Since then, restorative ideas have become a global phenomenon. Today, there are thousands of restorative justice projects in more than 50 countries.
In Canada, hundreds of restorative initiatives operate in communities, in prisons and in concert with the court system. Last year, the Law Commission of Canada released a report that concluded that restorative processes could be effective in dealing with all types of crime and conflict. The government is expected to formally respond to the report this fall.
In recent years, restorative justice ideas have infiltrated criminal law processes and institutions in a number of ways:
- Restorative thinking heavily influenced the new Canadian Youth Justice Act. Since it came into force in May 2003, the number of young offenders receiving jail sentences has fallen sharply, permitting provinces to close some youth correctional facilities.
At Ottawa's courthouse, the Collaborative Justice Project, which mediates pre-sentence agreements between victims of serious crime and their offenders, has attracted international attention.
- In 1997, the RCMP adopted an extra-judicial restorative justice model, known as community justice forums, to deal with relatively minor offences, mostly committed by youths or young adults.
- For the past three years, one unit at the federal minimum-security prison in Grande Cache, Alberta, has been run entirely on restorative justice principles.
- Sentencing principles added to the Criminal Code in 1996 instruct judges to use jail as a punishment of last resort while encouraging offenders to be accountable for the harm they have caused and make reparations to victims and the community. Conditional sentences, also added to the Code in 1996, are being widely used as an alternative to prison.
- In Nova Scotia, restorative processes for young offenders have been operating province-wide since 2001.
- And increasingly, healing circles and sentencing circles -- traditional native justice practices that echo many restorative ideas -- are being used to deal with crimes committed by aboriginal Canadians.
According to the Justice Department's David Daubney, these influences have helped to reduce Canada's traditionally high adult incarceration rate from about 133 per 100,000 population in the mid-1990s, the fourth-highest among Western democracies, to around 109 today, which places us ninth.
New Zealand is a world leader in implementing restorative justice ideas. Since 1989, most serious youth offenders have been sent to family group conferences, encounters inspired by Maori traditions that bring together victims, offenders, their families and police to devise plans through which offenders can repair harm to victims. New Zealand is now expanding that model to adult offenders, targeting serious crime.
Australia is using similar models to divert young offenders from the courts. The British government has begun public consultations and a major pilot project with the aim of using restorative techniques wherever possible in the criminal justice system.
In continental Europe, countries such as Belgium, France, Austria and Germany are using restorative ideas as an alternative to the courts. Thailand has recently embraced the family group conference approach for juveniles charged with crimes that carry sentences of less than five years.
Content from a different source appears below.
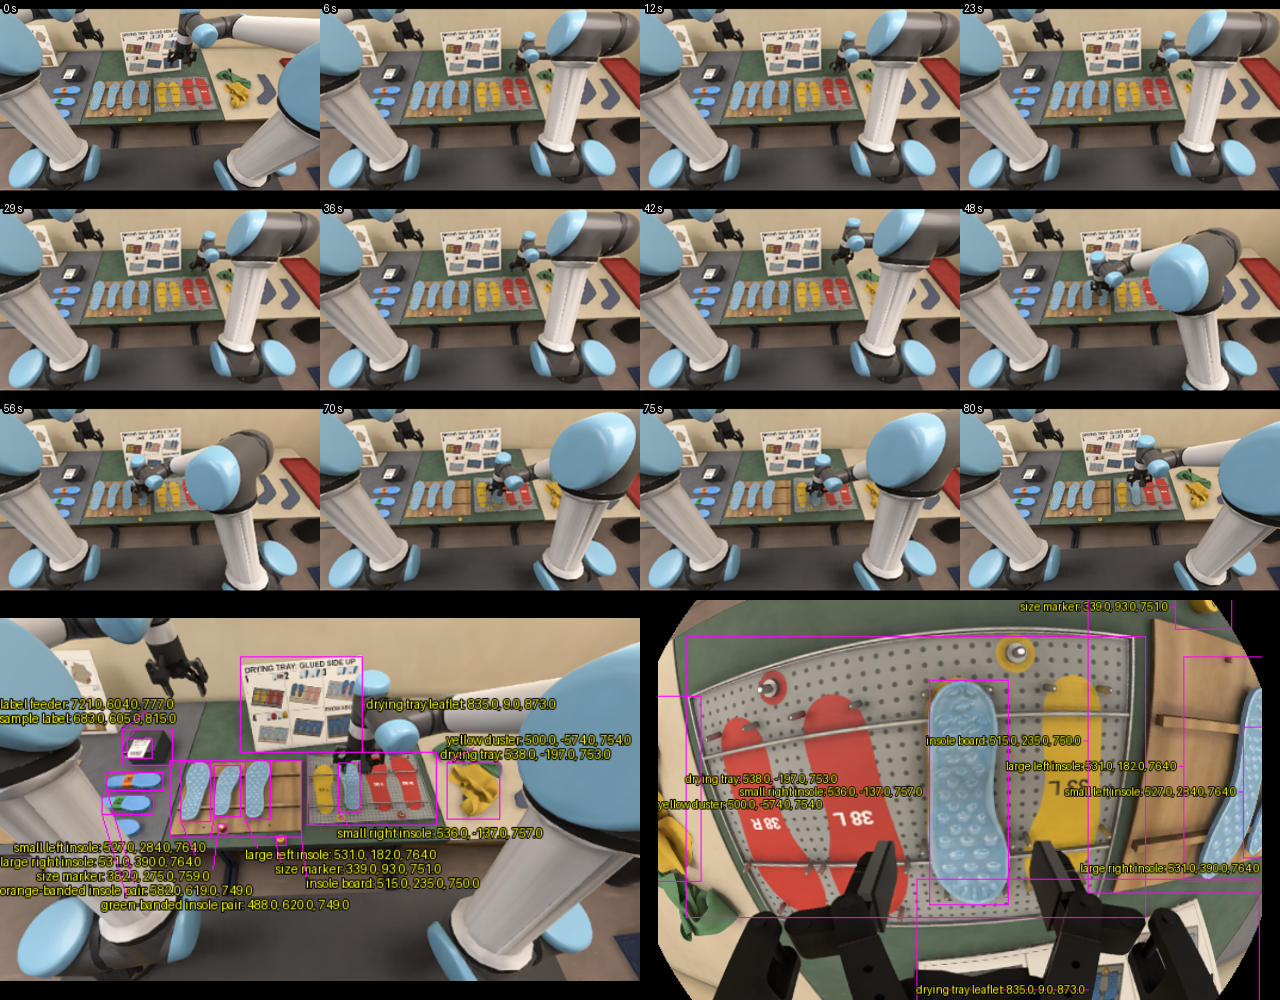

Even the United Sates, where tough-on-crime initiatives have produced the world's highest incarceration rate, has hundreds of community-based restorative justice projects.
In 2002, the economic and social council of the United Nations adopted a Canadian resolution urging countries to consider the use of restorative justice and outlining its fundamental principles. And restorative ideas are at the root of truth and reconciliation commissions, such as the one used to promote social healing in post-apartheid South Africa.
Need more evidence that restorative justice ideas are entering the mainstream? The April 2004 issue of O, the Oprah Magazine, featured a sympathetic article on the concept.
Despite these accomplishments, the future of restorative justice in Canada remains uncertain. While governments have been rhetorically supportive -- federal Justice Minister Irwin Cotler says restorative justice is one of his top priorities -- they have yet to shift meaningful resources from the traditional justice system.
The Fraser Region Community Justice Initiatives Association in Langley, B.C., provides an instructive example. Since 1982, it has run well-regarded restorative justice programs out of its modest offices in a suburban strip mall.
Two years ago, it lost its funding from the B.C. government for the adult component of its Victim Offender Reconciliation Program, known as VORP. After a guilty plea, the courts refer suitable cases to the program, which helps arrange agreements between victims and offenders. This year, the province announced it was withdrawing funding for VORP's youth component as well.
It's not because the programs weren't working. On the contrary, both victim and offender satisfaction was consistently high, and offender compliance with mediated agreements was above 95 per cent. But the B.C. government has been in cost-cutting mode, and restorative justice programs are seen as frills.
"We talk about death-by-pilot-project," says Sandi Bergen, co-director of Community Justice Initiatives. "It happens again and again."
Says Barry Stuart, a former judge in the Yukon who pioneered the use of sentencing circles in Canada: "There are people who have made huge differences in people's lives who struggle from year to year to keep their program together."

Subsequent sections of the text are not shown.